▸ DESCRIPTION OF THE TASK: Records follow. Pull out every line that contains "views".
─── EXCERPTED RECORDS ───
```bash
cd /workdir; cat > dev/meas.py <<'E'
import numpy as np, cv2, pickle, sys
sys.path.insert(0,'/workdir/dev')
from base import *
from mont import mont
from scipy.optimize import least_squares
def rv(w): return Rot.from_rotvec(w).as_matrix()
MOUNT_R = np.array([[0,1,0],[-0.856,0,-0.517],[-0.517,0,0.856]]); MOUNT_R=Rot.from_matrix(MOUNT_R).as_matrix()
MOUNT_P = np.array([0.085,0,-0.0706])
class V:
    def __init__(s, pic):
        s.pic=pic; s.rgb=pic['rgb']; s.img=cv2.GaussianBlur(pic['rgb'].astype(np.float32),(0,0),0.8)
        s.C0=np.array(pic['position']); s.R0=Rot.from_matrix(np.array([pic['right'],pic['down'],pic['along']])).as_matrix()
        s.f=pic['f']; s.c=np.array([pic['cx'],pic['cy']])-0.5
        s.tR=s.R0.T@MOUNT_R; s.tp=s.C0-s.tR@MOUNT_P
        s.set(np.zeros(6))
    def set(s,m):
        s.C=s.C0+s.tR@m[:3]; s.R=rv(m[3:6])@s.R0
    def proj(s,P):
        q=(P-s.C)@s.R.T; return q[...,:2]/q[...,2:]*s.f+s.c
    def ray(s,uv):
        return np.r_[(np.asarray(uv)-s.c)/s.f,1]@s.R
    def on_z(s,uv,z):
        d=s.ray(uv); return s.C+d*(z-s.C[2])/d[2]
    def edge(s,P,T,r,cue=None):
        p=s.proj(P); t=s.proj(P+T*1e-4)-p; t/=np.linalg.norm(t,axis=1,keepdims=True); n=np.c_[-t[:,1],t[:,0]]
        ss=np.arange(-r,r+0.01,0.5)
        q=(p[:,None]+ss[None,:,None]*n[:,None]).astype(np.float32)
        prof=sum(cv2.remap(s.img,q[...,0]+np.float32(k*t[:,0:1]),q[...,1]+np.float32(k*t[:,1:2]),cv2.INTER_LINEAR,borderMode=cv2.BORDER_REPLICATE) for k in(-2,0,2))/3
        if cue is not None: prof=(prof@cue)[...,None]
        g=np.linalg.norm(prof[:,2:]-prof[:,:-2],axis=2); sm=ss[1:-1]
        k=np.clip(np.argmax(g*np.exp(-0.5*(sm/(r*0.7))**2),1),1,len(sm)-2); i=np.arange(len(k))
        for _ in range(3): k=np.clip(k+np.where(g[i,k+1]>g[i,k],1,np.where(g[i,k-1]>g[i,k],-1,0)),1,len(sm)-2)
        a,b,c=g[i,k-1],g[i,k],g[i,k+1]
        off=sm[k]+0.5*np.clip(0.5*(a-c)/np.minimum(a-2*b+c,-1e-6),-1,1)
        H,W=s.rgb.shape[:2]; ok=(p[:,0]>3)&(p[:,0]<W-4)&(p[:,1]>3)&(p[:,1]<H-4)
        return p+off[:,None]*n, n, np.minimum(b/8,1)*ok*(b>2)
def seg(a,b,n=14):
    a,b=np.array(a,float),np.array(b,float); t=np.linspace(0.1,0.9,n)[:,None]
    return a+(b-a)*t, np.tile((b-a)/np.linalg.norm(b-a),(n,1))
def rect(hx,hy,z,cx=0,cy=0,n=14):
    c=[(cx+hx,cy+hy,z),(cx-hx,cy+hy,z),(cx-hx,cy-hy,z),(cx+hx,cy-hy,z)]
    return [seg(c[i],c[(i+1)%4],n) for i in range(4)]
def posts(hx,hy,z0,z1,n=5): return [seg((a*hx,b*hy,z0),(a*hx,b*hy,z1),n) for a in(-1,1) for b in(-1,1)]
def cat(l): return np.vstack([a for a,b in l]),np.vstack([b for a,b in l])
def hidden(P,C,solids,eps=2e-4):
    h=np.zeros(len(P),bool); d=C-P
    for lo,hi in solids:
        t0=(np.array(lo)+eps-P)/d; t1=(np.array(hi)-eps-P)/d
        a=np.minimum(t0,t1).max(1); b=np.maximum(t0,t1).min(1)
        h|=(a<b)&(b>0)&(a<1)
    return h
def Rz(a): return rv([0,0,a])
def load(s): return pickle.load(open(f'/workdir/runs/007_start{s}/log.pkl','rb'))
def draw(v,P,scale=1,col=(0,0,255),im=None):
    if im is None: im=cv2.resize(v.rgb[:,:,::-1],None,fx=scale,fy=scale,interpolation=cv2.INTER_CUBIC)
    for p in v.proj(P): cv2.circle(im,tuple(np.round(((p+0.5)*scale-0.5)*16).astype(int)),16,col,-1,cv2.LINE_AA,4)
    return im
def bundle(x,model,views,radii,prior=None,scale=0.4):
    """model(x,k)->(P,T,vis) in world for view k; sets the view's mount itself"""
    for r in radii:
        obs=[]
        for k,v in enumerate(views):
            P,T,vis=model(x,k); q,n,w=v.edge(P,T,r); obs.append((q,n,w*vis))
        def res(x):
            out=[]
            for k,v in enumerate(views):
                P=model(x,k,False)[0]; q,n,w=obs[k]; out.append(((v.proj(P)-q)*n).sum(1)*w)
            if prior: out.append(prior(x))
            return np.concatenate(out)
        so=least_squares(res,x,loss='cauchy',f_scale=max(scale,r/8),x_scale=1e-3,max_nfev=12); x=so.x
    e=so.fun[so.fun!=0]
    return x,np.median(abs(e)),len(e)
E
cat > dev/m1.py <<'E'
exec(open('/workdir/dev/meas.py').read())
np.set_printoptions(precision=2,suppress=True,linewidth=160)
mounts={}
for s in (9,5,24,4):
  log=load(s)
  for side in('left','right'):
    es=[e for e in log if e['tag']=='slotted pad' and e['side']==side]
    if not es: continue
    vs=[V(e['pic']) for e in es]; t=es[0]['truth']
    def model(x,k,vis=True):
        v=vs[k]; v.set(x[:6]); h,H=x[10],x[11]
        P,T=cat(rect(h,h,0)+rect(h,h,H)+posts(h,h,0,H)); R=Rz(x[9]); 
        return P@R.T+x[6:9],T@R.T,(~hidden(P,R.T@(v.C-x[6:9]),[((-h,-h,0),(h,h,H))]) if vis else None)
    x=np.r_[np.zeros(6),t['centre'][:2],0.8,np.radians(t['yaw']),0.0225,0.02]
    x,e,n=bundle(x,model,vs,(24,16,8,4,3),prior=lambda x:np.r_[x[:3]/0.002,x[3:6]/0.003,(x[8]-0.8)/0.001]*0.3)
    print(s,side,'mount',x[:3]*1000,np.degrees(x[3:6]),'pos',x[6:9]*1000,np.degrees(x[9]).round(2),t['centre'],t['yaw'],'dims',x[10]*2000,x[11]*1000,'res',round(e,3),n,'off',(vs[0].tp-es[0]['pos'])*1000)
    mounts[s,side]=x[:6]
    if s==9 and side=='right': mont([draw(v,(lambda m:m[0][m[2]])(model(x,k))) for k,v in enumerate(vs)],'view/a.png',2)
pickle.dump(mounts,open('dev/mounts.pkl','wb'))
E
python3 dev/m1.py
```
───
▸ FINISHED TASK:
def bundle(x,model,views,radii,prior=None,scale=0.4):
        for k,v in enumerate(views):
            for k,v in enumerate(views):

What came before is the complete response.